Нужно заметить, что у Рувеле с малых лет была страсть к музыке. Он любил музыкантов, а по скрипке прямо-таки пропадал. Кстати, у него был приятный голосок, и знал он на память уйму песен. Единственная его мечта – вырасти большим, купить себе скрипку и играть на ней день и ночь. Но пока он смастерил себе маленькую скрипочку из дерева, натянул на ней нитки вместо струн и, понятно, получил за это что полагается от матери.
– Музыкантом станешь? Не дожить бы мне до этакого!

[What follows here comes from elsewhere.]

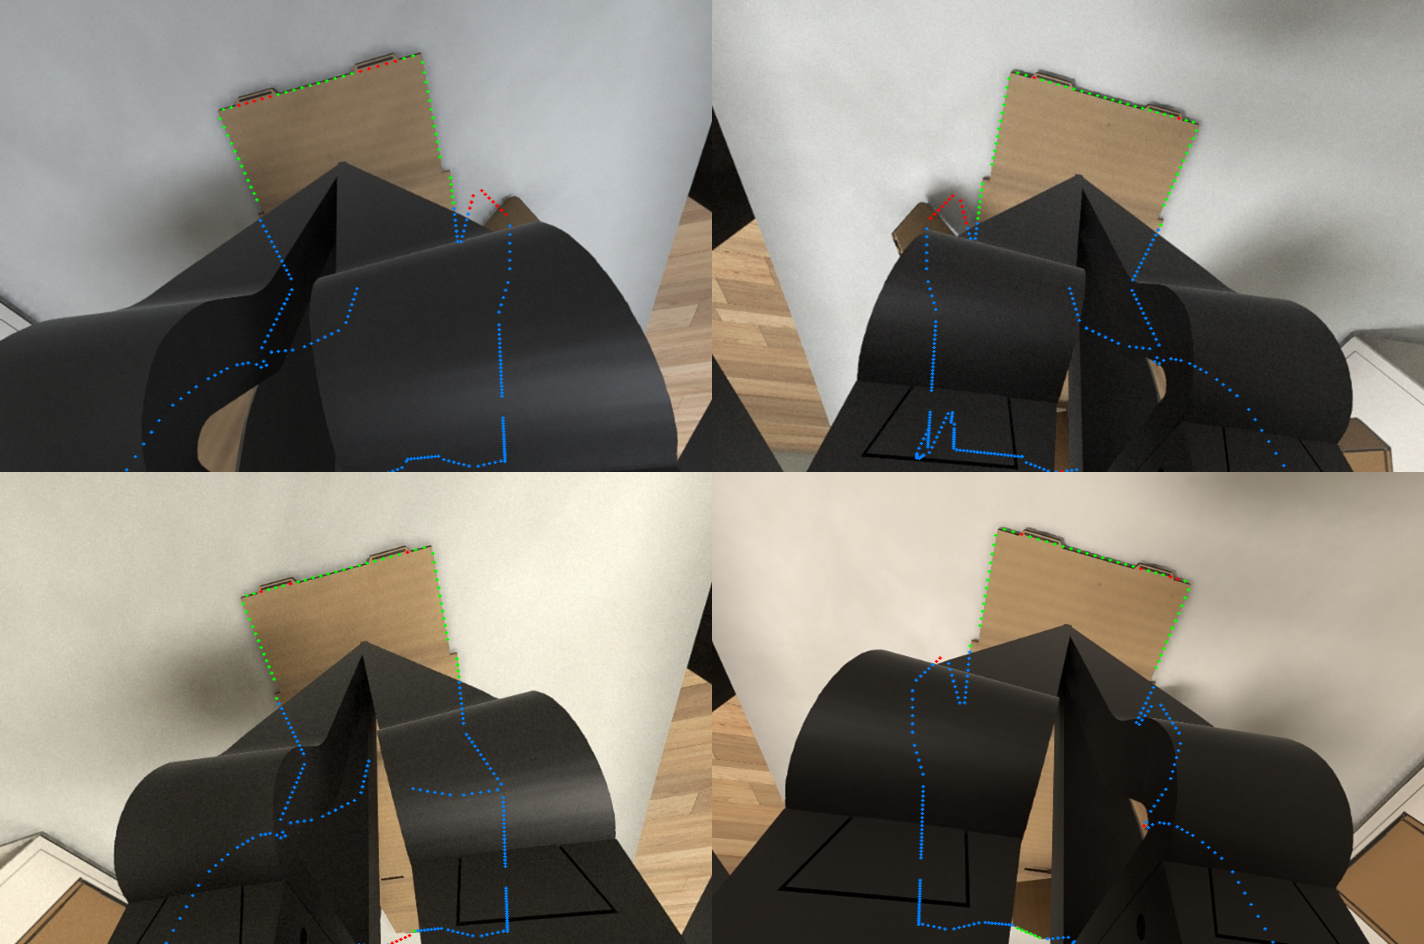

Вечером, когда учитель Хаим-Хоне отпустил учеников, они всей гурьбой отправились смотреть лошадку Касриэла-водовоза. И Рувеле тут сразу заявил:
– Мафусаил – отличная лошадь. Из хвоста у нее можно добыть сколько угодно струн. Да вот мы сейчас
попробуем.
И Рувеле подобрался сзади к Мафусаилу и стал у него из хвоста выдергивать волосы. Пока он вырывал по одному волоску, Мафусаил стоял спокойно, «Один волосок? – точно говорил он. – Не велика беда! Подумаешь, будет на волос меньше!» Но когда Рувеле приладился и стал выдирать целыми жгутами, Мафусаил осерчал: «Вот как! Посади свинью за стол, она и ноги на стол!» И, недолго думая, наддал копытом, да прямо в зубы Рувеле, и рассек ему губу.
– Так тебе и надо! О, горе мне! Очень хорошо! Все несчастья мне! В другой раз не полезешь! О, погибель моя, – причитала мать Рувеле Ента-Лепечиха, прикладывая холодный компресс к рассеченной губе сына, плакала, заламывала руки, убивалась, бегала к знахарке Хьене.